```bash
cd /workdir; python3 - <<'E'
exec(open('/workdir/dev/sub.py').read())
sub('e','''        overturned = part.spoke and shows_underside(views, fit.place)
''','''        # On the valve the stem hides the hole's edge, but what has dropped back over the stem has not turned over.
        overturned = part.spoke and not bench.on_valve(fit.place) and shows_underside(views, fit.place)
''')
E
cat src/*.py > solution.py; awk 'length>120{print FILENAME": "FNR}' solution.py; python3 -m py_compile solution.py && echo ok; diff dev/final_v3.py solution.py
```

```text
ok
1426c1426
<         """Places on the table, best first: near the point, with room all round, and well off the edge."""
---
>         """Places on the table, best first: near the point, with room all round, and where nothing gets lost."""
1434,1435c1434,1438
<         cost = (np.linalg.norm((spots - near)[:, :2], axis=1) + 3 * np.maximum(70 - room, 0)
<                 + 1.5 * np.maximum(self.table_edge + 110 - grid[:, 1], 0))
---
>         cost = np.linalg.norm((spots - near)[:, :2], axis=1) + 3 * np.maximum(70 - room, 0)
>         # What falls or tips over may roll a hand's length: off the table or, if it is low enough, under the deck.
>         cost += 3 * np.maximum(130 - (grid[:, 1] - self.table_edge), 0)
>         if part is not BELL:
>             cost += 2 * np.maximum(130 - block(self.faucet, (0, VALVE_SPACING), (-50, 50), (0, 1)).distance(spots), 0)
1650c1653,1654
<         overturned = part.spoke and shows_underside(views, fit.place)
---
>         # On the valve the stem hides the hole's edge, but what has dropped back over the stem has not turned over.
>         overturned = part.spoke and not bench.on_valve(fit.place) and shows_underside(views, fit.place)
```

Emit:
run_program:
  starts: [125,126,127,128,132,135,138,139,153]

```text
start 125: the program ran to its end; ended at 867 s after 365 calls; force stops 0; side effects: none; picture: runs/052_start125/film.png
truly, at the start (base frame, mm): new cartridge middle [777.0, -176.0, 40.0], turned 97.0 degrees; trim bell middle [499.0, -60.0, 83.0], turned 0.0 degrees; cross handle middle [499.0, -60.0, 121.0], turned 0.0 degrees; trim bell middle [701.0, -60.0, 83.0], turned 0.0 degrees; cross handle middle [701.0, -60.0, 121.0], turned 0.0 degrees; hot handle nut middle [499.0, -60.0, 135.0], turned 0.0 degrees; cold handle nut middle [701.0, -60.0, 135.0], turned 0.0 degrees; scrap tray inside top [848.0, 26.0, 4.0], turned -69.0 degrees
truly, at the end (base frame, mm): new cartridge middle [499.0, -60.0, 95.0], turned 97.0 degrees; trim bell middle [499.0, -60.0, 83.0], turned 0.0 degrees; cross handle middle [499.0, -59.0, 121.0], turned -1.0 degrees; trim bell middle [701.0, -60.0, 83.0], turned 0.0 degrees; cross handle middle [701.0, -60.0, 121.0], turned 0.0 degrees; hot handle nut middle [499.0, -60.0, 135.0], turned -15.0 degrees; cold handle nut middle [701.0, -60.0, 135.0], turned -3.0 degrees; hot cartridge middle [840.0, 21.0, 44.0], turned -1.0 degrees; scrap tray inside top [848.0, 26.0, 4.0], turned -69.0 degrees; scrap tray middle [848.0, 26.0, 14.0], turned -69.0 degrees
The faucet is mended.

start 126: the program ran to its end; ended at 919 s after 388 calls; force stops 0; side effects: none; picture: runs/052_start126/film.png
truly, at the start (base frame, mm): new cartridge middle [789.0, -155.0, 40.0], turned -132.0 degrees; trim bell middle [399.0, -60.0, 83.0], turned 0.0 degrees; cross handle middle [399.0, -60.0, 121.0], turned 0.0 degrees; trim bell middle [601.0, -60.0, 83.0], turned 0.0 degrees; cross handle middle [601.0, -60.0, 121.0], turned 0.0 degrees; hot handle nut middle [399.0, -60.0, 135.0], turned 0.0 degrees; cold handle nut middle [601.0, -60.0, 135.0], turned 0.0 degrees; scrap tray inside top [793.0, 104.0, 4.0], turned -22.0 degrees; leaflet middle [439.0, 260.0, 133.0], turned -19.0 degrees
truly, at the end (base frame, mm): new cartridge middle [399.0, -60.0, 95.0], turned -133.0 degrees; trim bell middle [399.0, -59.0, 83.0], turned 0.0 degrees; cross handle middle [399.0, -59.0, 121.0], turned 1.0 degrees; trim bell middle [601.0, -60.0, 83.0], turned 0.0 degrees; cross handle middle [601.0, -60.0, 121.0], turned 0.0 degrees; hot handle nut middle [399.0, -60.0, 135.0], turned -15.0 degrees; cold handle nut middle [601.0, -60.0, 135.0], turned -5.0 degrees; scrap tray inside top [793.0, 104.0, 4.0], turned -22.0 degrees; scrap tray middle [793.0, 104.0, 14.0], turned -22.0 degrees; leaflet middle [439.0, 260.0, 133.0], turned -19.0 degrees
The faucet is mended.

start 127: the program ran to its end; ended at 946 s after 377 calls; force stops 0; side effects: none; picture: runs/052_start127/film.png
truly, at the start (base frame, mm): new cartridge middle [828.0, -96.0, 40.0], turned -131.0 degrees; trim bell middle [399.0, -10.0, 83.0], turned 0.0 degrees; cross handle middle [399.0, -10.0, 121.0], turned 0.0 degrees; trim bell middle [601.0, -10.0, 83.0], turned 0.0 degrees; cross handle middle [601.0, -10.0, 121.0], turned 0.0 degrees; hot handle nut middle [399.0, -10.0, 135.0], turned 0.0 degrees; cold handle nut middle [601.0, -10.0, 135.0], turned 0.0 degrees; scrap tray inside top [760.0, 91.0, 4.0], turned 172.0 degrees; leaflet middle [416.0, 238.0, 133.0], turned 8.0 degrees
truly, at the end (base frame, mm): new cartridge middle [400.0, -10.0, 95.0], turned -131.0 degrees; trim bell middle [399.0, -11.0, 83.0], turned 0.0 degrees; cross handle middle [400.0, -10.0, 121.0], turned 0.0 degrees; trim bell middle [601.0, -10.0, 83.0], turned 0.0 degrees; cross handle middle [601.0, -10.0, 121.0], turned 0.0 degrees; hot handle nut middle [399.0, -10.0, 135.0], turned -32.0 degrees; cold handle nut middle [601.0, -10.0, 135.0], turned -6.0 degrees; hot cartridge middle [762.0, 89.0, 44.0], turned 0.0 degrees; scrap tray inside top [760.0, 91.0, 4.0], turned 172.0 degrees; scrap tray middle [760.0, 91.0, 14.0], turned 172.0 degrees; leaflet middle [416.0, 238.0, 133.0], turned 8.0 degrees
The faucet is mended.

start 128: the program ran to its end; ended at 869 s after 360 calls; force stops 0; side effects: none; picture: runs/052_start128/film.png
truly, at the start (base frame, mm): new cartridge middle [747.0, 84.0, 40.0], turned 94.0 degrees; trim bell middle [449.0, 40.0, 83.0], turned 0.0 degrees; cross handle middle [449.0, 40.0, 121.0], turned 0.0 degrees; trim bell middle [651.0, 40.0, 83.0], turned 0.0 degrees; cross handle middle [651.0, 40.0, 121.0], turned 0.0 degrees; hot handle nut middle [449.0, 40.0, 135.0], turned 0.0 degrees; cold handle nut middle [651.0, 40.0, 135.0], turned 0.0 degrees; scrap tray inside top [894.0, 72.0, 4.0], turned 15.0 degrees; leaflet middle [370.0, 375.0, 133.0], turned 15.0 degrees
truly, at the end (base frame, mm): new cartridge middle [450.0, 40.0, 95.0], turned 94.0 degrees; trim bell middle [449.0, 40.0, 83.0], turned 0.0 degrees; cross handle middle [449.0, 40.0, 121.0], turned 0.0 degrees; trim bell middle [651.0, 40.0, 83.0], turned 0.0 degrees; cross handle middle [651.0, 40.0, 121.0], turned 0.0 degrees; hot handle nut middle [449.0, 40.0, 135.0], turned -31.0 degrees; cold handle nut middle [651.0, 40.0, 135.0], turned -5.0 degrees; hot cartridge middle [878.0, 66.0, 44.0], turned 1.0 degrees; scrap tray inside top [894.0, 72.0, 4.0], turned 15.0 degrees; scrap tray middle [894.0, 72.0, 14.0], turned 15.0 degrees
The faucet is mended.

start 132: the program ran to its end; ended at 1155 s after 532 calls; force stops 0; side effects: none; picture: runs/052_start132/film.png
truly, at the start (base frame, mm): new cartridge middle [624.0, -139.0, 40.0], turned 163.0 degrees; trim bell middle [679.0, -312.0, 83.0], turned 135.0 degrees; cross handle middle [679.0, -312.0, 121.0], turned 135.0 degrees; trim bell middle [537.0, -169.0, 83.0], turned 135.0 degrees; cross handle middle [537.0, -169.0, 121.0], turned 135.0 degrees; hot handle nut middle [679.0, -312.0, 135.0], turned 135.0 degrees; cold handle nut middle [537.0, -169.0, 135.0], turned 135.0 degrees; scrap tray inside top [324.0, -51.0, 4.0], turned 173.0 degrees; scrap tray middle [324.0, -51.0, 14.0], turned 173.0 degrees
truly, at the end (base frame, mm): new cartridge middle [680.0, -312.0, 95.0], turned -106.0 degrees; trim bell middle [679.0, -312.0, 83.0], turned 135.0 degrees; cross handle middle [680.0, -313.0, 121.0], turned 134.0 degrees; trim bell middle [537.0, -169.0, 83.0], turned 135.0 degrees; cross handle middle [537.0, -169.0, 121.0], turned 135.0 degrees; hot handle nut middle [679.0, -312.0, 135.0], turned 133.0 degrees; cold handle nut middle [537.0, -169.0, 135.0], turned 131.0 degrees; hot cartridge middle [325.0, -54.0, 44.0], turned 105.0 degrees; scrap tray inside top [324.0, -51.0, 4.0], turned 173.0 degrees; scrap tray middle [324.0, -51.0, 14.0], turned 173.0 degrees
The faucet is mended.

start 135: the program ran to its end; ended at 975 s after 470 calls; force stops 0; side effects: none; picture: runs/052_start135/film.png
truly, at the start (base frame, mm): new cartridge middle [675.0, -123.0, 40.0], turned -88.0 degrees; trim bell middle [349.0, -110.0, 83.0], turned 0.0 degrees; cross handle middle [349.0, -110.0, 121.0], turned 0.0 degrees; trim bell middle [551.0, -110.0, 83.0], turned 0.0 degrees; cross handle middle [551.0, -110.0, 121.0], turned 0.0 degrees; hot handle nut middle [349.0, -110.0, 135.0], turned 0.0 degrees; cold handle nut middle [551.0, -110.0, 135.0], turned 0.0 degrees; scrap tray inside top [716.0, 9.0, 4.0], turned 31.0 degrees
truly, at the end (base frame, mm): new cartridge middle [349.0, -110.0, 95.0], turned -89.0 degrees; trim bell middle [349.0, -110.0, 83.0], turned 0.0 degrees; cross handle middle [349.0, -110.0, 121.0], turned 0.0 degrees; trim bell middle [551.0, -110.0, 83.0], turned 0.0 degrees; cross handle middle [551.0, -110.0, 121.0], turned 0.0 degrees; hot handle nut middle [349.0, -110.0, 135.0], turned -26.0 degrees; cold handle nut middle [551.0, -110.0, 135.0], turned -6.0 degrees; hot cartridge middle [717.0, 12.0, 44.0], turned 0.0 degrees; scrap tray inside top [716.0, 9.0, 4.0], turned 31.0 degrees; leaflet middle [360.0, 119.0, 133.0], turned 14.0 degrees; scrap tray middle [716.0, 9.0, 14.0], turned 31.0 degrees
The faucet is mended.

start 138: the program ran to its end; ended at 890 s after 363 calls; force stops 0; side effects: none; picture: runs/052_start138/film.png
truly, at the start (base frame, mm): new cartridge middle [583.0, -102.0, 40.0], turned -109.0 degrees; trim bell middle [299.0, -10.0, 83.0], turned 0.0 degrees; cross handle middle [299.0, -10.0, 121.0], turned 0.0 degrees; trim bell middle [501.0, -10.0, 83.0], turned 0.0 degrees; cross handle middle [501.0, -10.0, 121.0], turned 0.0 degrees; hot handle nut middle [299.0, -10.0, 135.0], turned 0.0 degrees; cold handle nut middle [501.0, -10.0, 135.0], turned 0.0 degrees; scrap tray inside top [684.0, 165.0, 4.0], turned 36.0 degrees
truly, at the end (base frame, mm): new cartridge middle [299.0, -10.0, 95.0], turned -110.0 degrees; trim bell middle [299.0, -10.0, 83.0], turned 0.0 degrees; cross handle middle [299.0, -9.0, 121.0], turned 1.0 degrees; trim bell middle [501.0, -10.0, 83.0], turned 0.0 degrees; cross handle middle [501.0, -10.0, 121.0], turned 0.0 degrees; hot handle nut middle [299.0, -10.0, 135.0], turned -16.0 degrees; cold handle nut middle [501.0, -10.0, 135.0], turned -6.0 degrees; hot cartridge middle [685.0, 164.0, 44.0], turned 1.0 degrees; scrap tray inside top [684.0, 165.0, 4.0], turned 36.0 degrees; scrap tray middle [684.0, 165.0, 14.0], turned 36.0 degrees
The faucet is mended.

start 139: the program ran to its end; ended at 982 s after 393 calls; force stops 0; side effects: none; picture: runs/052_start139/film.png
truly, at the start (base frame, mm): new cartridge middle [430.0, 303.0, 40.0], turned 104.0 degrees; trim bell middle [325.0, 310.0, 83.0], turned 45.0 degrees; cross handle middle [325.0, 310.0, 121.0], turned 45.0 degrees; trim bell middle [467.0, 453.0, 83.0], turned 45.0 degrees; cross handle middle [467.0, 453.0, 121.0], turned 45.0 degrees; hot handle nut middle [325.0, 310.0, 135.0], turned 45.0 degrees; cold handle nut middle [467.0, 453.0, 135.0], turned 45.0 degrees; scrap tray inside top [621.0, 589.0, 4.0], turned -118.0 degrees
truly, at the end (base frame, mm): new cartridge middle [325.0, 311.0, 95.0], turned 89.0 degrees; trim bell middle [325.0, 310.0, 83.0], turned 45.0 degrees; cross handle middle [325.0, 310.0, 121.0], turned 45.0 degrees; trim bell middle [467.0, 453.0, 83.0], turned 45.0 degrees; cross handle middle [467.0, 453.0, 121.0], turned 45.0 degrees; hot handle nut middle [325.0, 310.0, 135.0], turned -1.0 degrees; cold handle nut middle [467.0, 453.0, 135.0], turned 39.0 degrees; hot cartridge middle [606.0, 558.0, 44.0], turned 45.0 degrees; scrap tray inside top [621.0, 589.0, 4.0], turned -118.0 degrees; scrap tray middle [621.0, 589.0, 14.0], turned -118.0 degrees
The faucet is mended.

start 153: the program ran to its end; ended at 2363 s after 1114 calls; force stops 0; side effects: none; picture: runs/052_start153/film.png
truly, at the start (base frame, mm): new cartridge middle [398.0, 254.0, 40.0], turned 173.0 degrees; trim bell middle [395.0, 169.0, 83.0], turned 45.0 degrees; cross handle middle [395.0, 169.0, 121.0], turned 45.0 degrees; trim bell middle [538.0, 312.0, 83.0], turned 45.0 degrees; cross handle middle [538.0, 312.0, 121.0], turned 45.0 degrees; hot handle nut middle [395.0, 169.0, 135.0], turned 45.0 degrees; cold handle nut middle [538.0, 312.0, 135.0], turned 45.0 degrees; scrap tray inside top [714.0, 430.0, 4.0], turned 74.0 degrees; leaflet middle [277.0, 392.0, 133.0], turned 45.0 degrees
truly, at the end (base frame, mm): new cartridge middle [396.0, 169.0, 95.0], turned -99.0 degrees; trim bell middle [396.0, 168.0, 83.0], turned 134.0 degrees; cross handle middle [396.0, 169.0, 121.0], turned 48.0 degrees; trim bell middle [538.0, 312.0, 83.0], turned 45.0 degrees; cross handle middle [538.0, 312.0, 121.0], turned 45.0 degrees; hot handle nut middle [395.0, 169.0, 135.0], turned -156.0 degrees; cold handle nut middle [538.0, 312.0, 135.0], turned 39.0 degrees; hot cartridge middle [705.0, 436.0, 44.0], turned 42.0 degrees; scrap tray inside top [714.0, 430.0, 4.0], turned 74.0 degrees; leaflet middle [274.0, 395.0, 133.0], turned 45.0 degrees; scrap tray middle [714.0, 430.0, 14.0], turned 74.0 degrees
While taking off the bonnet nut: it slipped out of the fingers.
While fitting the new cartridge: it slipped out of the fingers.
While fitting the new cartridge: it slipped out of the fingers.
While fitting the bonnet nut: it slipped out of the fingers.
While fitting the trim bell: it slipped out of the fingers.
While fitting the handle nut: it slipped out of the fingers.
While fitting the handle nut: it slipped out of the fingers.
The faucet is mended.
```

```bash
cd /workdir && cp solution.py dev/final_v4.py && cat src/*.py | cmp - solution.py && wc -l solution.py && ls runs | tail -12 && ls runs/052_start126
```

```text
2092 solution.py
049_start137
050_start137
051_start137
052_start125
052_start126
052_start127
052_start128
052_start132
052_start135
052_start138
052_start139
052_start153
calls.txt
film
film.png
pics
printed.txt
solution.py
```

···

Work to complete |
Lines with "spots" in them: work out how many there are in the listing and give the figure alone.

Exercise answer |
3